• Die Arbeiten in sieben der zwölf WM-Stadien gehen zügig voran
  • In den Stadien in Rostow und Nischni Nowgorod wurde der Rasen verlegt
  • Neue Fotos zeigen den aktuellen Zustand auf den Baustellen

Sieben Stadien für die FIFA Fussball-Weltmeisterschaft Russland 2018™ sind noch im Bau und nähern sich der Fertigstellung. In mehreren dieser Arenen wurden jetzt der Rasen verlegt. Die weiteren Spielstätten, nämlich die vier, die bereits beim FIFA Konföderationen-Pokal 2017 genutzt wurden, sowie das Luschniki-Stadion in Moskau, sind fertig gestellt und bereit für die Ausrichtung von Spielen auf höchstem Niveau.

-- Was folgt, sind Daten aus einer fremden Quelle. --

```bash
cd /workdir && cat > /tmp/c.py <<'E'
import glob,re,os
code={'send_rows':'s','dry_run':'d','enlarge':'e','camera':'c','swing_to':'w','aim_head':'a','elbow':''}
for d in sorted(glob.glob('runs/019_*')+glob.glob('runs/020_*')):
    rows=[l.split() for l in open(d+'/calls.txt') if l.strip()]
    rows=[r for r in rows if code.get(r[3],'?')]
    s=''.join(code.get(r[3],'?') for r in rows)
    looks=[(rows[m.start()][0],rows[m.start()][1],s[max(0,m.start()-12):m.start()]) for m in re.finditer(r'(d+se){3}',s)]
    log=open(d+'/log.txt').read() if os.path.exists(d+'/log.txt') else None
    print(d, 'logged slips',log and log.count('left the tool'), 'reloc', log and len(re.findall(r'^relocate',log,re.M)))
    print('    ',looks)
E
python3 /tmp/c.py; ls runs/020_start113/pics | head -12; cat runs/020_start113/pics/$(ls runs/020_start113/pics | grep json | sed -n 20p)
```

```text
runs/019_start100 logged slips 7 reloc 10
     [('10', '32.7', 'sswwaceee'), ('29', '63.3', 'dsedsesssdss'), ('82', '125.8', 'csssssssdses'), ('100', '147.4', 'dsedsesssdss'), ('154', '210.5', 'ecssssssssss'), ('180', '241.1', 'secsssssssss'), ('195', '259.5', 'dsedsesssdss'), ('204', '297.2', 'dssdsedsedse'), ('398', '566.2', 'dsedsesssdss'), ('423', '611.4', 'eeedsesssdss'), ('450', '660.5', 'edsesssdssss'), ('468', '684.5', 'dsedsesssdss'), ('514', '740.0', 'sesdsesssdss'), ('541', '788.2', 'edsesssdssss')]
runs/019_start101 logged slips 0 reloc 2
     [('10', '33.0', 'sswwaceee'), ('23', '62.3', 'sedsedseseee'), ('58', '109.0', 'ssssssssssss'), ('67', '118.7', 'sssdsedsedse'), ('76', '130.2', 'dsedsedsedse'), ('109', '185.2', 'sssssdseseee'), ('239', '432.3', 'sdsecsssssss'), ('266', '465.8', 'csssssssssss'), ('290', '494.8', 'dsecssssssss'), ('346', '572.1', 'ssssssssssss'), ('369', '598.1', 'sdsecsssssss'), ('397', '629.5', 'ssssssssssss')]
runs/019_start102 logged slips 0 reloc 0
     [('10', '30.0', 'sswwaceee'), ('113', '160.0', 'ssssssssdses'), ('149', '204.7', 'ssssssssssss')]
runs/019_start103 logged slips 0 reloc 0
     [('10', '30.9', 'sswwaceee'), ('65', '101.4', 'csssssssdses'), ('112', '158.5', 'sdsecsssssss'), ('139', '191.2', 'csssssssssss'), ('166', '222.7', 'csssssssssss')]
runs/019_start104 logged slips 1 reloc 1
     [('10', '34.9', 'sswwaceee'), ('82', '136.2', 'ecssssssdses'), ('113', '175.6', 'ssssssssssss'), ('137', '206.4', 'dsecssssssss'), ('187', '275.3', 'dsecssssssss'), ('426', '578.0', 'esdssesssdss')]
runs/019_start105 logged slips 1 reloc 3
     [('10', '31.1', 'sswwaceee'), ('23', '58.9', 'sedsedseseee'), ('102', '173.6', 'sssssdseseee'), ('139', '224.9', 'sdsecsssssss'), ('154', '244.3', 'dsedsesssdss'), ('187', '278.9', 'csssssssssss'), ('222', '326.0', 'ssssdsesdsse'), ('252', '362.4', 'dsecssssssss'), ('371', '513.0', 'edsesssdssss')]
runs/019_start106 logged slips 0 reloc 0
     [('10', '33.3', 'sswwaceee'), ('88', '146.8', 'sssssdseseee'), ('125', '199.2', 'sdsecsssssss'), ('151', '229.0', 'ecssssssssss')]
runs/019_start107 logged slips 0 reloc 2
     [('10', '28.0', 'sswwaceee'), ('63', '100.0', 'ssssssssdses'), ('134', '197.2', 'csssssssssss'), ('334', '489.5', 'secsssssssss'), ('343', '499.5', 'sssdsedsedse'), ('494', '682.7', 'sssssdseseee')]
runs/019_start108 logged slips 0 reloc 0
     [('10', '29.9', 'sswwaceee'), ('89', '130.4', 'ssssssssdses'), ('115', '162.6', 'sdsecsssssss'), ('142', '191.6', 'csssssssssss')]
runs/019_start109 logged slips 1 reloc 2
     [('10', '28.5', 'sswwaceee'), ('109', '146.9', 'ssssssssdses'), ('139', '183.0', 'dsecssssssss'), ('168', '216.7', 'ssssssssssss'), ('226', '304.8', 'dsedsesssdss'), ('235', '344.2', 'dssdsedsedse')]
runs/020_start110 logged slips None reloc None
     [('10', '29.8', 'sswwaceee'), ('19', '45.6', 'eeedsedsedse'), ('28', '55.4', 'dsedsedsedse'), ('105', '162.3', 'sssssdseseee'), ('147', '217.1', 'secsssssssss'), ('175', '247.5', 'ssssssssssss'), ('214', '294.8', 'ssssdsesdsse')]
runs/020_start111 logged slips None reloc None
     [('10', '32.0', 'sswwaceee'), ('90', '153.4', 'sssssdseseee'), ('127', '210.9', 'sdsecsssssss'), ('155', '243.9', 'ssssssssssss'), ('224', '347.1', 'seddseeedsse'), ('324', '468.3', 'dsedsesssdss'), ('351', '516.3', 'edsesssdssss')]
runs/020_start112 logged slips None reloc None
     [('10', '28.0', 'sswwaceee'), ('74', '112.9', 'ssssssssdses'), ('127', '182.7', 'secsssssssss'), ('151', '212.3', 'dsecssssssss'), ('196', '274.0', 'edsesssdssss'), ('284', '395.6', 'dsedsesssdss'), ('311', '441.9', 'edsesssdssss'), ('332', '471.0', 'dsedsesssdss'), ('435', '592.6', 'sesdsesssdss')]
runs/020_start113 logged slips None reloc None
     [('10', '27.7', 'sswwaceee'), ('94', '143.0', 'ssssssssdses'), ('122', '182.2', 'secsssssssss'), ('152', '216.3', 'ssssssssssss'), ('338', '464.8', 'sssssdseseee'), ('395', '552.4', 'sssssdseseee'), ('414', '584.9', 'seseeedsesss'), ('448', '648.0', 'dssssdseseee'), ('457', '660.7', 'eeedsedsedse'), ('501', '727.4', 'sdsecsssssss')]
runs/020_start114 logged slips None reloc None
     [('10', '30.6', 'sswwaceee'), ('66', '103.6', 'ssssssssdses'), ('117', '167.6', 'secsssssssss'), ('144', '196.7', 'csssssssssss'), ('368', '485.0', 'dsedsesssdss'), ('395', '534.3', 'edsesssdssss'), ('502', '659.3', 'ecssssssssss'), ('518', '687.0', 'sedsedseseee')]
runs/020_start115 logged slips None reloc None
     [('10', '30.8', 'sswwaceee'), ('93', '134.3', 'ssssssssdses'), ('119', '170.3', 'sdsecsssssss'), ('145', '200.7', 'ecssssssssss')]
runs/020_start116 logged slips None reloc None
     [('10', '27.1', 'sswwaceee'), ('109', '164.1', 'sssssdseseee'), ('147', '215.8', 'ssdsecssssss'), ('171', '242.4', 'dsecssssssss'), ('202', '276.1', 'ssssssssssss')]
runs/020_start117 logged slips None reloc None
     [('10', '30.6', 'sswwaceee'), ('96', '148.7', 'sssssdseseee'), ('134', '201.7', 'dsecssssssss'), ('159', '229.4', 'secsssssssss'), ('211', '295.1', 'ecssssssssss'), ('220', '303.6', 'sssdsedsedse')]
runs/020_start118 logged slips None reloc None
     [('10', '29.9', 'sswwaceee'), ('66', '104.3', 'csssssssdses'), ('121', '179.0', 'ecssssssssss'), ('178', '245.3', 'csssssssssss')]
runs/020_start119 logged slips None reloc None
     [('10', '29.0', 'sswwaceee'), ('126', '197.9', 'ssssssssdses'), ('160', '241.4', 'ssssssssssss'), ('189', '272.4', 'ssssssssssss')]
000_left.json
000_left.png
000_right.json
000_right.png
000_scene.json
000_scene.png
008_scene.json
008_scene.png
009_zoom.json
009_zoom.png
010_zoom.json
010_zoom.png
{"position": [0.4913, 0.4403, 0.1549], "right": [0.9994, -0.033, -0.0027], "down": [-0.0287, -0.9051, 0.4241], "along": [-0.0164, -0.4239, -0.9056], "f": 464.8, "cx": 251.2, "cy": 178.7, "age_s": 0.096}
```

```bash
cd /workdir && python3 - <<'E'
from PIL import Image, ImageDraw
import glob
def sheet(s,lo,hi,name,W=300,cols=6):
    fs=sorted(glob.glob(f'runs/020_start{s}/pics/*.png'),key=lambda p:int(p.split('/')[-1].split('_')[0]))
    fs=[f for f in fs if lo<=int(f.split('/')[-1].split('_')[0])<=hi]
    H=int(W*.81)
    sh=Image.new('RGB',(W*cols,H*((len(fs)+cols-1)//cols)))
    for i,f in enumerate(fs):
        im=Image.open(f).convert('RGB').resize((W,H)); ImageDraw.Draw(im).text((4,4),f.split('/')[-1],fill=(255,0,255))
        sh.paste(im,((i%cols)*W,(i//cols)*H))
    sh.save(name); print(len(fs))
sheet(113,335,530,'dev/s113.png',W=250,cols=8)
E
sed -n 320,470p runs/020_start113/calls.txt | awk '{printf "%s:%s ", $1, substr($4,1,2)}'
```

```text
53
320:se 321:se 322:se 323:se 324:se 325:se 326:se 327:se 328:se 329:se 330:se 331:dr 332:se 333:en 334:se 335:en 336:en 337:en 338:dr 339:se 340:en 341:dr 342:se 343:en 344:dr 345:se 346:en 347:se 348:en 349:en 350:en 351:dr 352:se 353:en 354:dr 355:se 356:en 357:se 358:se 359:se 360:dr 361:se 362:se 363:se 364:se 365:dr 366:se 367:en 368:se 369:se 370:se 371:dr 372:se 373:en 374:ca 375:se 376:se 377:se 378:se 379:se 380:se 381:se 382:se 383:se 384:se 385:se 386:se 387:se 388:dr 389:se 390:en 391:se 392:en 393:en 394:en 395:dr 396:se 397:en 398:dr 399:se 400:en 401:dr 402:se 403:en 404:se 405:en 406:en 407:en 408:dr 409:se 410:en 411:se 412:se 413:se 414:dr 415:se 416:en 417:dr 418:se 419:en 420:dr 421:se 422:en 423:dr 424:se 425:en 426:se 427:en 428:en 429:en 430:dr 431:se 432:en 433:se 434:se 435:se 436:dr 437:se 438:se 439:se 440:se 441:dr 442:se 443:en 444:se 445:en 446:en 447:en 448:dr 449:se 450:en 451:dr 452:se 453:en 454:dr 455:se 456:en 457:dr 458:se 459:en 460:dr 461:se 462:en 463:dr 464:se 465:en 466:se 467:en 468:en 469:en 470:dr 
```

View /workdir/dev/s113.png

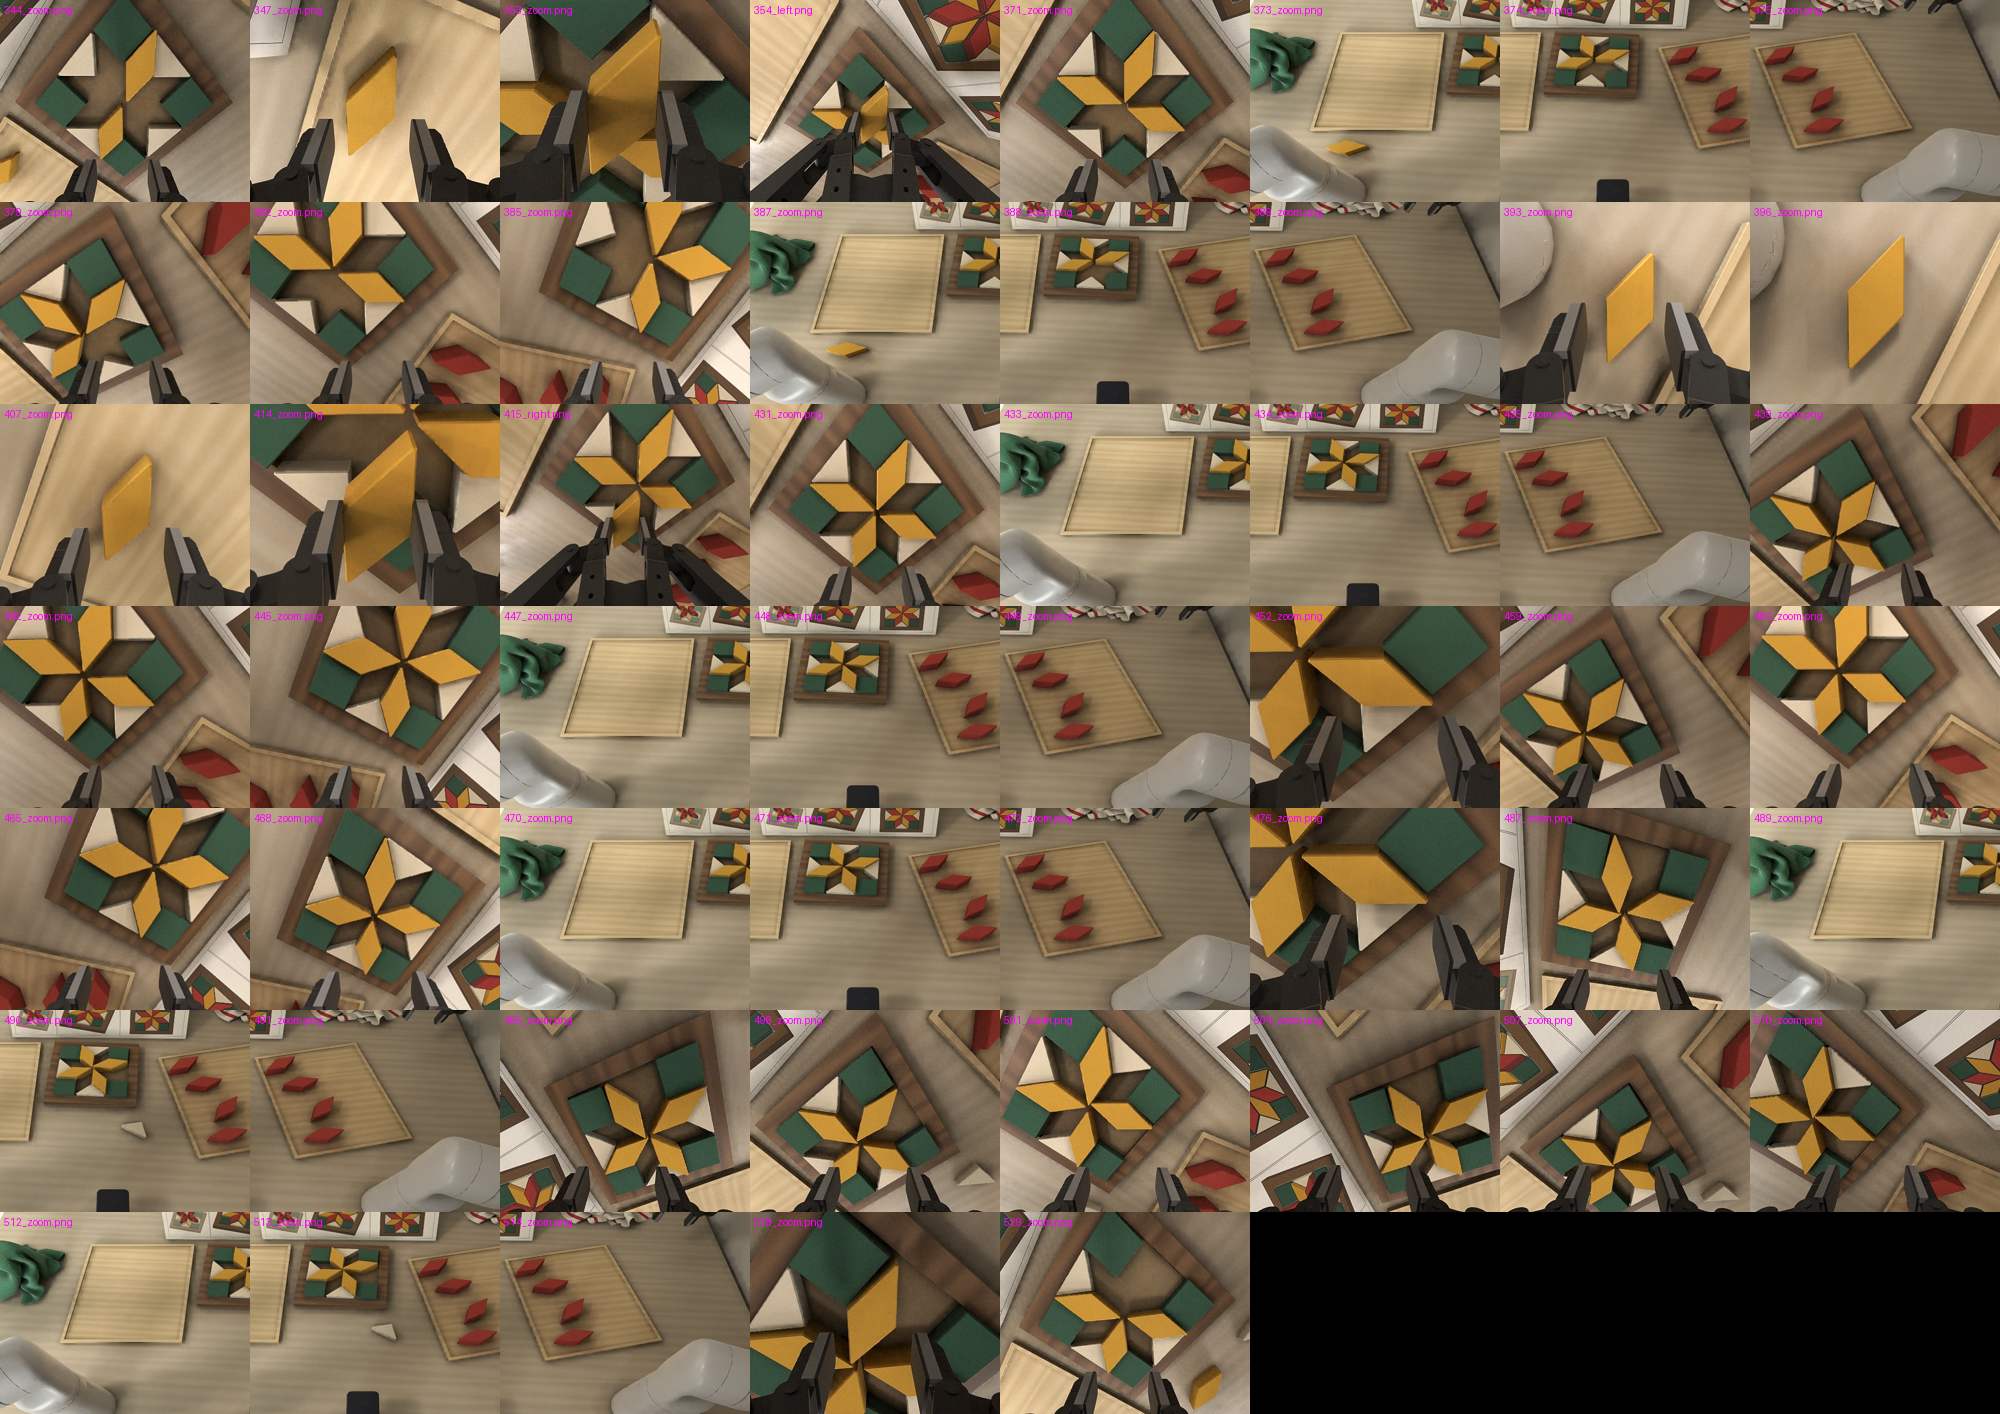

Derzeit wird der Rasen in der Jekaterinburg-Arena verlegt, während er in der Rostow-Arena und im Nischni-Nowgorod-Stadion dank des warmen Wetters bereits prächtig gedeiht. Auch im Kaliningrad-Stadion soll der Rasen in der kommenden Woche angelegt werden. Die Experten haben alle dafür erforderlichen Vorarbeiten abgeschlossen. Auch die Arbeiten an der mehr als 15.000 Tonnen schweren Metallkonstruktion des westlichsten Stadions der WM 2018 wurden abgeschlossen.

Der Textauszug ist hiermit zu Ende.